Gdy Wojtek poszedł do siódmej klasy, Ola dopiero zaczęła pierwszą. Stał się prawie dorosły i rzadko już się nią opiekował. Ona też dorosła i potrafiła zostać sama w domu. Ale wciąż biegała do niego z pytaniami lub gdy zagrzmiało – bardzo bała się burzy.

Gdy chłopcy szli do kina, na lodowisko czy gdzie indziej, Ola zawsze się za nimi wlokła. jeżeli nie chcieli jej zabrać, umiała wykorzystać łzy – czysto po kobiecemu. I Wojtek, ulegając, przekonywał kolegów, by ją wzięli.

To on nauczył ją jeździć na łyżwach, podgrzewać zupę w mikrofalówce, zaszczepił miłość do przygodowych książek. W ostatniej klasie Wojtek chodził już nie z kolegami, ale z piękną koleżanką z klasy, Kasią. Pewnego dnia Ola podpatrzyła, jak całują się za blokiem. Jej dziecięce serce pękło z zazdrości.

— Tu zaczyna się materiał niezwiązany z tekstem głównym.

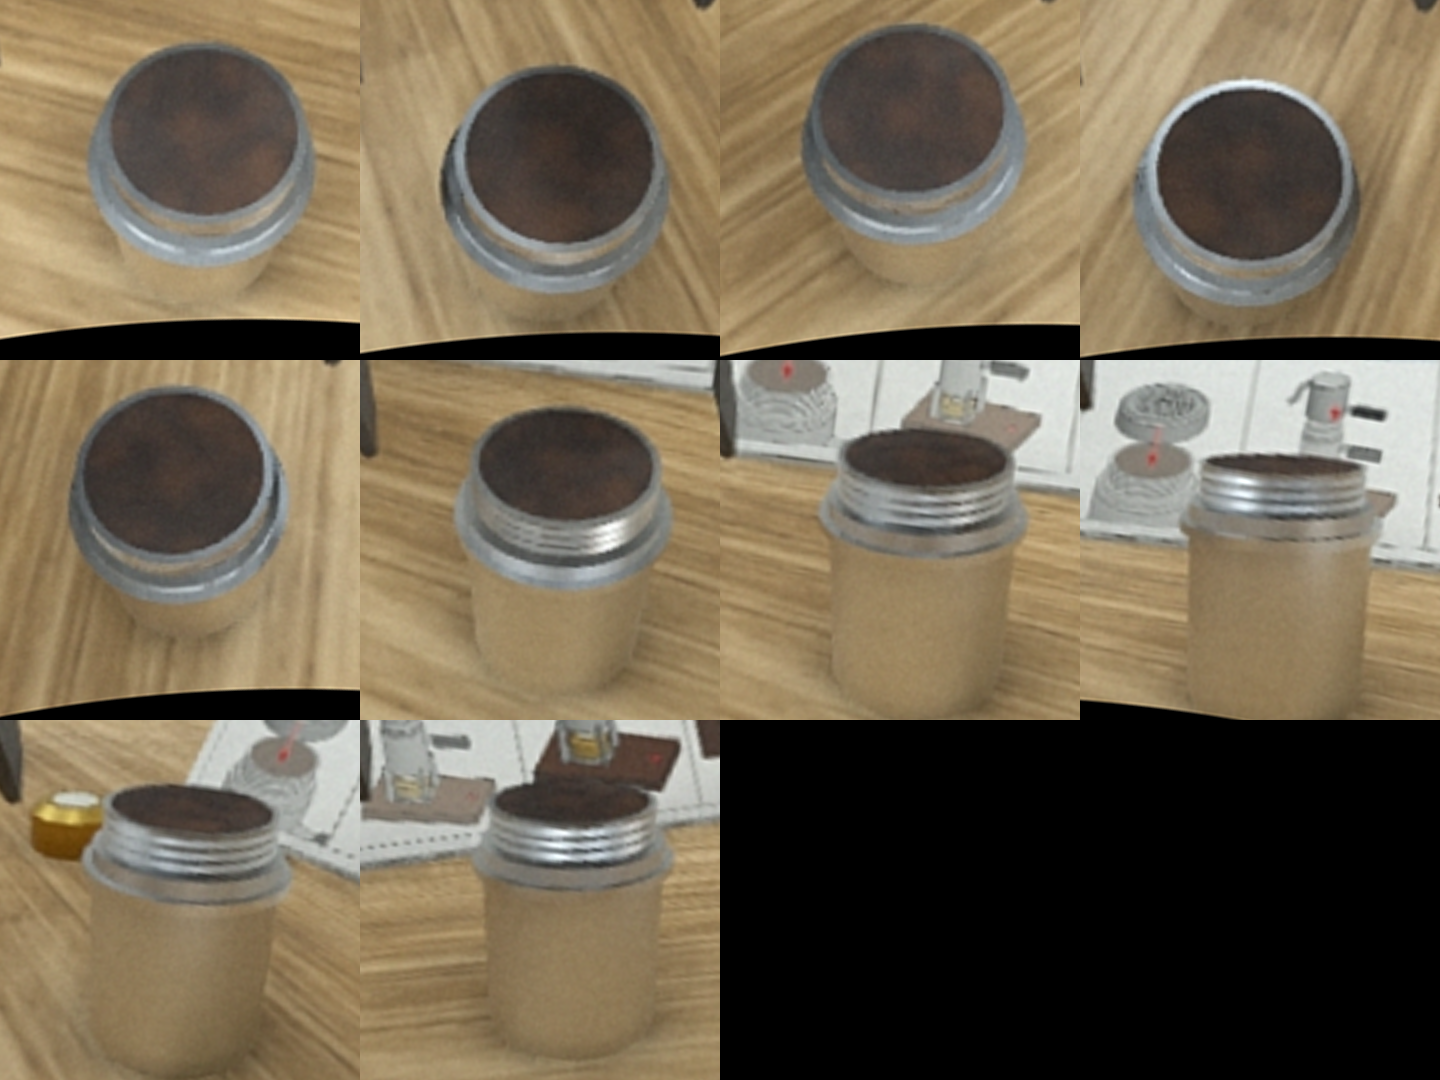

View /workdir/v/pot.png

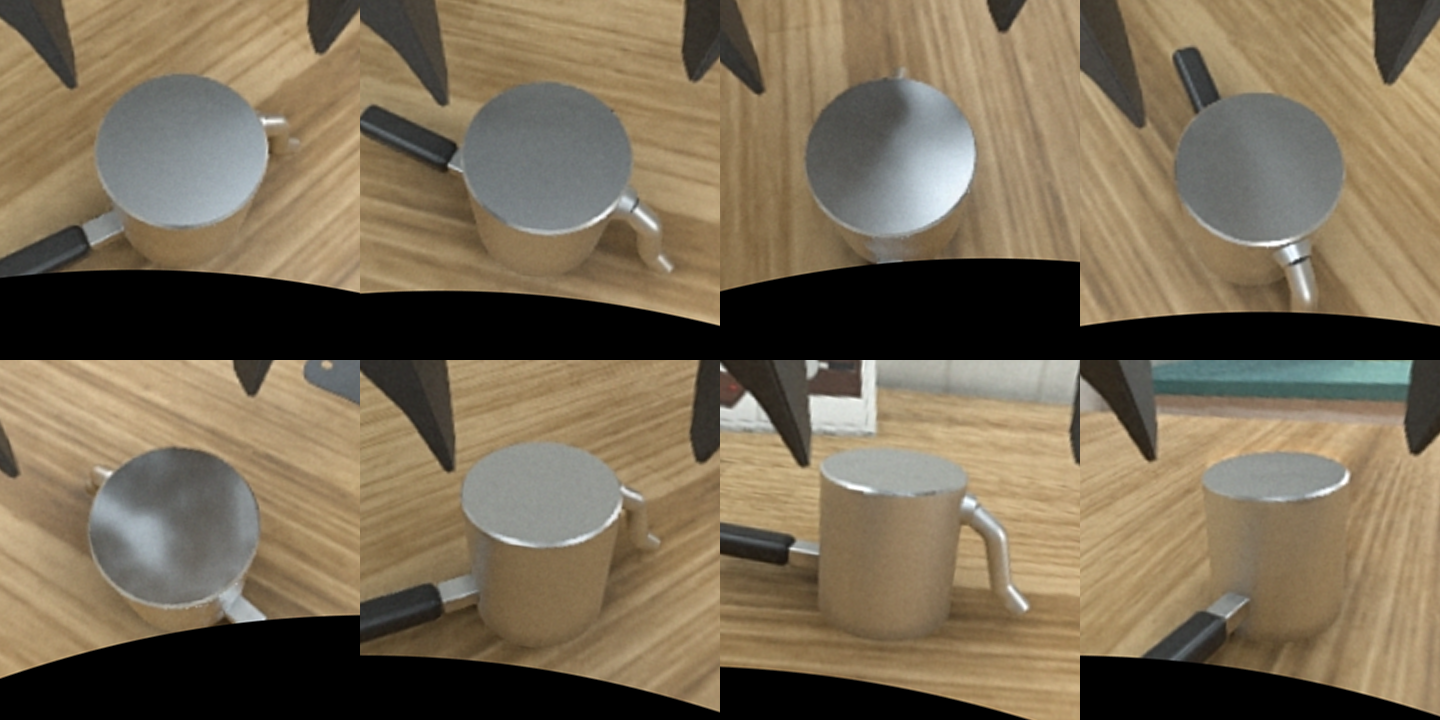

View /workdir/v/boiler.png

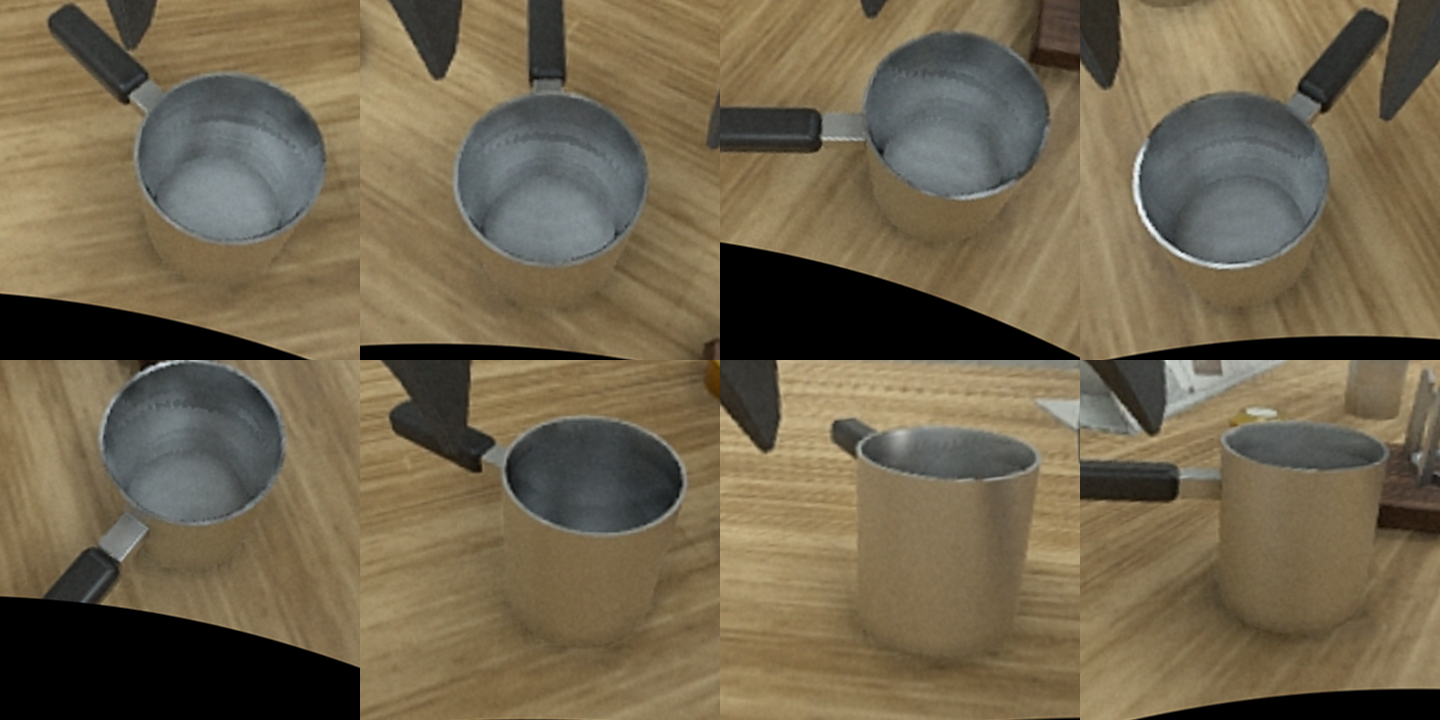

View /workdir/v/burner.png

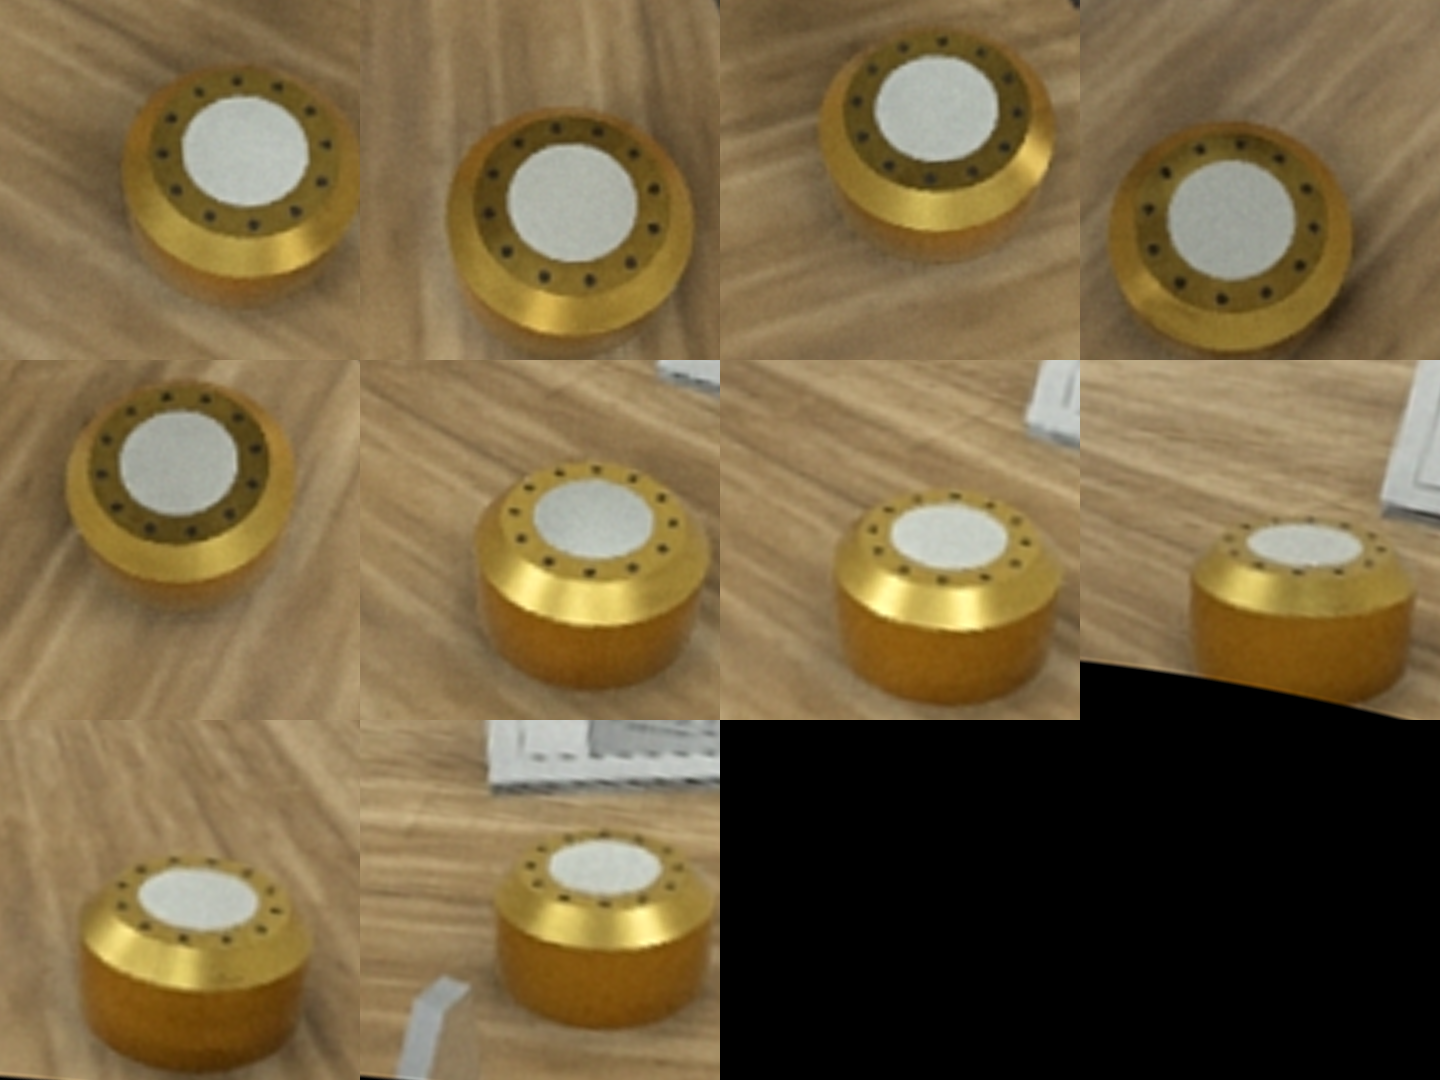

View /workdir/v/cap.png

Po maturze Wojtek wstąpił do szkoły oficerskiej. Rzadko wracał do domu. Cieszyło to Olę – nie będzie przy nim”Minęło wiele lat, ale gdy pewnego dnia spotkali się znowu, oboje zrozumieli, iż najprawdziwsza miłość to taka, która czeka cierpliwie i znajduje drogę choćby przez lata rozłąki.”